The councillors would simply like to say who they would have in mind for co-option (no guarantees or promises, of course) – in order to ‘speak to’ the concerns of those electors who are unsure whether to call for an election or not.
That seems a fairly reasonable course of action to me – a sign of councillors and community working together, to save money for community projects but also to ensure a representative council.
Yes, there is a reserve in place, but it seems a shame to spend it if a little clarity like this might mean it doens't have to be spent.

Incidentally, thanks for your answer to my other question about whether the qualities of candidates can be discussed outside a meeting by cllrs.  However, sadly, there is nothing in our local council’s codes to disallow or allow private discussion among councillors of co-option candidates’ qualities.
The answer to your dilemma is of course simple. When the vacancy(s) are announced no one from the community put their names forward and await the option for co-option to be given to the council then make an application to the council. If you read your code of conduct and standing orders relating to what is expected of a councillor under the Nolan principles the place for discussion is at the public meeting of the council when co-options are voted on. It is of course very difficult to adhere to such a principle but that shouldn't mean that you shouldn't try.
I think you're saying that an informal compromise is not possible in this instance, and that it's a matter simply - that the process must be adhered to.  Well, that does take us forward, in an understanding of what to do next, at least.
However, still can't find anything in the council's code of conduct or in the Nolan Principles about whether councillors can discuss - outside the meeting - a potential candidate's qualities.  (The Nolan Principles, as I read them, refer only to decisons, and the way the decisions were arrived at, which must be openly presented to the public at meetings.  As I understand it, councillors can discuss issues, in the pub say, with other cllrs or members of the public, so long as they come to meetings with open minds and also ready to explain their thinking behind any decision).
It's obviously a dense area!  It may be something we need to address in any  revision of the council's code of conduct.
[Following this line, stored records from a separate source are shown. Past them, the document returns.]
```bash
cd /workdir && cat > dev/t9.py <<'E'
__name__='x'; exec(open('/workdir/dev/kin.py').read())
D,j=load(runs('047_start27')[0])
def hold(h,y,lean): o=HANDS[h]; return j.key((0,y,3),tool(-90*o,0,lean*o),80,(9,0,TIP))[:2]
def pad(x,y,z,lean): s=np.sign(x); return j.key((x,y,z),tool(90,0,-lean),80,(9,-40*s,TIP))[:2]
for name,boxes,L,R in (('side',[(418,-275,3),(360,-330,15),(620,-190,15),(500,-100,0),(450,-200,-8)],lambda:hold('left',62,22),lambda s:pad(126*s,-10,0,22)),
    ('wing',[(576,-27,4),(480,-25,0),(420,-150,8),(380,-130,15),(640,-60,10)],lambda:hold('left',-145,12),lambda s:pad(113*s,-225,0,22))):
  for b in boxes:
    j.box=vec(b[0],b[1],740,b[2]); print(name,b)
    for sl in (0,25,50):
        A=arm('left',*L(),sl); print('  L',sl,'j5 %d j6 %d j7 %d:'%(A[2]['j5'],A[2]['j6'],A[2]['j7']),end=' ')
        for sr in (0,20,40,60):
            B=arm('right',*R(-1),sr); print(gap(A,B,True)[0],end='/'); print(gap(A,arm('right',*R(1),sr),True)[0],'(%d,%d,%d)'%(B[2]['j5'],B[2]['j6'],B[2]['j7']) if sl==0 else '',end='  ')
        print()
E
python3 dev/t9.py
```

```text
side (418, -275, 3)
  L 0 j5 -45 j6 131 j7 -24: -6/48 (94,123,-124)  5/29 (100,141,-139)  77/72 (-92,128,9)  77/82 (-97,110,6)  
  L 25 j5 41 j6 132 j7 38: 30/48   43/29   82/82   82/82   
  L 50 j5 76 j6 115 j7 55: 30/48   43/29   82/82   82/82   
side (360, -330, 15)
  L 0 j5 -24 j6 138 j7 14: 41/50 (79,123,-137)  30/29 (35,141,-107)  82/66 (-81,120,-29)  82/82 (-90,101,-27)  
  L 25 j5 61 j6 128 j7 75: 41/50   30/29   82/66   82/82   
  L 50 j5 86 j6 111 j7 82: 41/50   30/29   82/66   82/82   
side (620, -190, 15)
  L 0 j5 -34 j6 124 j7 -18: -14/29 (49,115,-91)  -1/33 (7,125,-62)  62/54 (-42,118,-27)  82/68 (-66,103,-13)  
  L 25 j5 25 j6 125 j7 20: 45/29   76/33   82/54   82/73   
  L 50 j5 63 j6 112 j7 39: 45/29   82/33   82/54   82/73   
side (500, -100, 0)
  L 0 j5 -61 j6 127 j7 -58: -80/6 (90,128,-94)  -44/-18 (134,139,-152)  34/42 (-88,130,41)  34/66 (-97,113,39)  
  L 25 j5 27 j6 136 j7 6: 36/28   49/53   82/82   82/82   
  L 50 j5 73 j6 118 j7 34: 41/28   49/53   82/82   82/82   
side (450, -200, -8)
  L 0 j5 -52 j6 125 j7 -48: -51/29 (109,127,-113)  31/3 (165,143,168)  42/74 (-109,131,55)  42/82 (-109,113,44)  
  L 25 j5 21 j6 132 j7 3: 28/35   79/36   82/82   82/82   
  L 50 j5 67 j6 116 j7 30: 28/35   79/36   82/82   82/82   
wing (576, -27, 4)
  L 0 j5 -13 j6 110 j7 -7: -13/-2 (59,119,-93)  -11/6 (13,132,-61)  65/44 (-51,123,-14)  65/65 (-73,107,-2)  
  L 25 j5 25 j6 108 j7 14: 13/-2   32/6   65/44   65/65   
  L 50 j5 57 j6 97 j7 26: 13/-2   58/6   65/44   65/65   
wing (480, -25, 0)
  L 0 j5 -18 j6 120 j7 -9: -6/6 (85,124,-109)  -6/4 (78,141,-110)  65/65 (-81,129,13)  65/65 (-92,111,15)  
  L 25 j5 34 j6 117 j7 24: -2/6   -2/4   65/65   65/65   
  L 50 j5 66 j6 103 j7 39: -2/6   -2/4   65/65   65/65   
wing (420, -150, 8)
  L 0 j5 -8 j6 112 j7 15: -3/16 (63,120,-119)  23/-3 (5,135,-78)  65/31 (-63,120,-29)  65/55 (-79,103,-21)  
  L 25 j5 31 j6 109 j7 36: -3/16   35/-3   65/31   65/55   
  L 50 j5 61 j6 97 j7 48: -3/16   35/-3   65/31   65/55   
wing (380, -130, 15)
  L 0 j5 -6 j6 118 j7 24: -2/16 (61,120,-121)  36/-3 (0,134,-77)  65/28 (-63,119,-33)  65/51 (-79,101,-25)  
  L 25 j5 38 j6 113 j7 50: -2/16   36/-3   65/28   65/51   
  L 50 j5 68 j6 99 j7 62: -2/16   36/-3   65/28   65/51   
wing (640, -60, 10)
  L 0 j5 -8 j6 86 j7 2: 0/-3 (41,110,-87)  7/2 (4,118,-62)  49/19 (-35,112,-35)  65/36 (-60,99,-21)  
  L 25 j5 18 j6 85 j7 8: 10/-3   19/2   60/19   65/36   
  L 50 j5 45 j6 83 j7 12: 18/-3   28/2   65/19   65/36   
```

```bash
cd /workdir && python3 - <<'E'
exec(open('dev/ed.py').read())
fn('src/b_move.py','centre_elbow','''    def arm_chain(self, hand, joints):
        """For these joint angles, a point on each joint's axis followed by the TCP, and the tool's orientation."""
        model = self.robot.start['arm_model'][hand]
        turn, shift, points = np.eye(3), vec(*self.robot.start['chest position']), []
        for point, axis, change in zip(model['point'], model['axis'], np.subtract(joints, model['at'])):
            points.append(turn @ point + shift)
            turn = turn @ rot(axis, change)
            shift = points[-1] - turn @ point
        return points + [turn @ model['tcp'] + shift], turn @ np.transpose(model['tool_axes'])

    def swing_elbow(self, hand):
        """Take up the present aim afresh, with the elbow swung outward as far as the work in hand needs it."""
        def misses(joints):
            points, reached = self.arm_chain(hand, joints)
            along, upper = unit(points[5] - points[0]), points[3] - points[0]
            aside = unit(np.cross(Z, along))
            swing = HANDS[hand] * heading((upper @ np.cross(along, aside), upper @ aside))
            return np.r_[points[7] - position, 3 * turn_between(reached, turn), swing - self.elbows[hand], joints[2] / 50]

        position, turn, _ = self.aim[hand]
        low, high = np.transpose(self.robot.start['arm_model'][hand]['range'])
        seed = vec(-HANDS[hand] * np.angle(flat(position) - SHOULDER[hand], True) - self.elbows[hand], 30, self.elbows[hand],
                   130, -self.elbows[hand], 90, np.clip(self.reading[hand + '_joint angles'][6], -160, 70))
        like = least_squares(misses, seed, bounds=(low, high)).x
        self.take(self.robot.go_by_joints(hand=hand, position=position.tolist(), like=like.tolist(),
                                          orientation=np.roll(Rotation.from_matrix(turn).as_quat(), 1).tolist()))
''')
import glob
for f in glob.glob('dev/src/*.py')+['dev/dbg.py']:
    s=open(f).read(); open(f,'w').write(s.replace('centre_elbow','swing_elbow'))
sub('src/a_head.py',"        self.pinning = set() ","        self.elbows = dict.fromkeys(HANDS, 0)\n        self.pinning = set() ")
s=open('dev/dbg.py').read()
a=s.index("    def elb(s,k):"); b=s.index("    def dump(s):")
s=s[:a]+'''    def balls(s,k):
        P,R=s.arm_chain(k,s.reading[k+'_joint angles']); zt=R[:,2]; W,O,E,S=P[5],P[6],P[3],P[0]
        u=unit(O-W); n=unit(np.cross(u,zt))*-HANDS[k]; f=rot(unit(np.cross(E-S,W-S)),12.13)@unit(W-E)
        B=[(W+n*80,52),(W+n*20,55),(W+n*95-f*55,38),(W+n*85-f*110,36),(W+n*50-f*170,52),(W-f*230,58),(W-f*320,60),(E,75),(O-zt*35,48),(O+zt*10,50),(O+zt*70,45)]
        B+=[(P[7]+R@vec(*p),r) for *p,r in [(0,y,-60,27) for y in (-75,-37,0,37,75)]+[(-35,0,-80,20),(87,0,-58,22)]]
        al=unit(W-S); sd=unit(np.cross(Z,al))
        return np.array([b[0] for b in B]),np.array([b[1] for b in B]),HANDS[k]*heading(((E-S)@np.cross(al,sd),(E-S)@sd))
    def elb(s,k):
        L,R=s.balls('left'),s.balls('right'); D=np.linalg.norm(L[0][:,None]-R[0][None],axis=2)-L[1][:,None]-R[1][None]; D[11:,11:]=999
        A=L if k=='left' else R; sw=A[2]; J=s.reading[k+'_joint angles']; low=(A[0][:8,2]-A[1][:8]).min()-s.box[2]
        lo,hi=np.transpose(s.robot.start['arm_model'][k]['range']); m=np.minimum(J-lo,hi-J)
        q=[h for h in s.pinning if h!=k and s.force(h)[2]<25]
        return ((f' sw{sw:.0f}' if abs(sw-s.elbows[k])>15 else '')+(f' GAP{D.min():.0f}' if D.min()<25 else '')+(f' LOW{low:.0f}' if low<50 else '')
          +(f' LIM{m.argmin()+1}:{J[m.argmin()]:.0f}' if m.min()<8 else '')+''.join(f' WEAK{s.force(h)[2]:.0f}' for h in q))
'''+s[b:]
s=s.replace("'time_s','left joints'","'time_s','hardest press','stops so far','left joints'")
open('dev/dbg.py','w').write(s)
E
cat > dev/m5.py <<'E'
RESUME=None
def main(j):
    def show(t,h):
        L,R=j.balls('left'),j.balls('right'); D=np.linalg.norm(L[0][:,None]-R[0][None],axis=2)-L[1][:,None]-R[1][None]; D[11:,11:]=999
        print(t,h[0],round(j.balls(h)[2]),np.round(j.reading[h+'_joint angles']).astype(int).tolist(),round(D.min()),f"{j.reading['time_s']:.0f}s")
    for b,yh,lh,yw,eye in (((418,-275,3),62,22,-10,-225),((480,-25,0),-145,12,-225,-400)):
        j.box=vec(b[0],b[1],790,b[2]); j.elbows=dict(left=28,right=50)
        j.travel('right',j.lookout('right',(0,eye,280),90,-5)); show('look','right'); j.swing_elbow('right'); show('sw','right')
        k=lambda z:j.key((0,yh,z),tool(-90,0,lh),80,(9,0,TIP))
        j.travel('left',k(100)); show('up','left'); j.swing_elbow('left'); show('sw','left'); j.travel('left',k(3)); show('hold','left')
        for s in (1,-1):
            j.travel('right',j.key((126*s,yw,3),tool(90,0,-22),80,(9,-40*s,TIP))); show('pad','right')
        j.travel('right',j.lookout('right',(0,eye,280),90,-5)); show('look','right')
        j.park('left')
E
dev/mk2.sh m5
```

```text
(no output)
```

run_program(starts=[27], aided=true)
Thanks for this exchange, and thanks for your time. I have learned a lot!
You are as always very welcome to any advice here freely given. We must bear in mind that much of the business of PC's has been historically dealt with in a very pragmatic way by those serving their communities needs and with local knowledge. Unfortunately not all of the now required rules and regulations and box ticking infestation in our lives has not met with a redesigning of PC's guidance by those responsible for the imposition of "the requirements".
This then leads inevitably to grey areas and only well thought out policies, tried and tested to remove these grey areas, are usually the only tool available to councils for self determination. Policies should not be produced and then shelved or filed away as "done" they should be continually visited, amended and changed when flaws or new needs are identified until they are truly fit for purpose.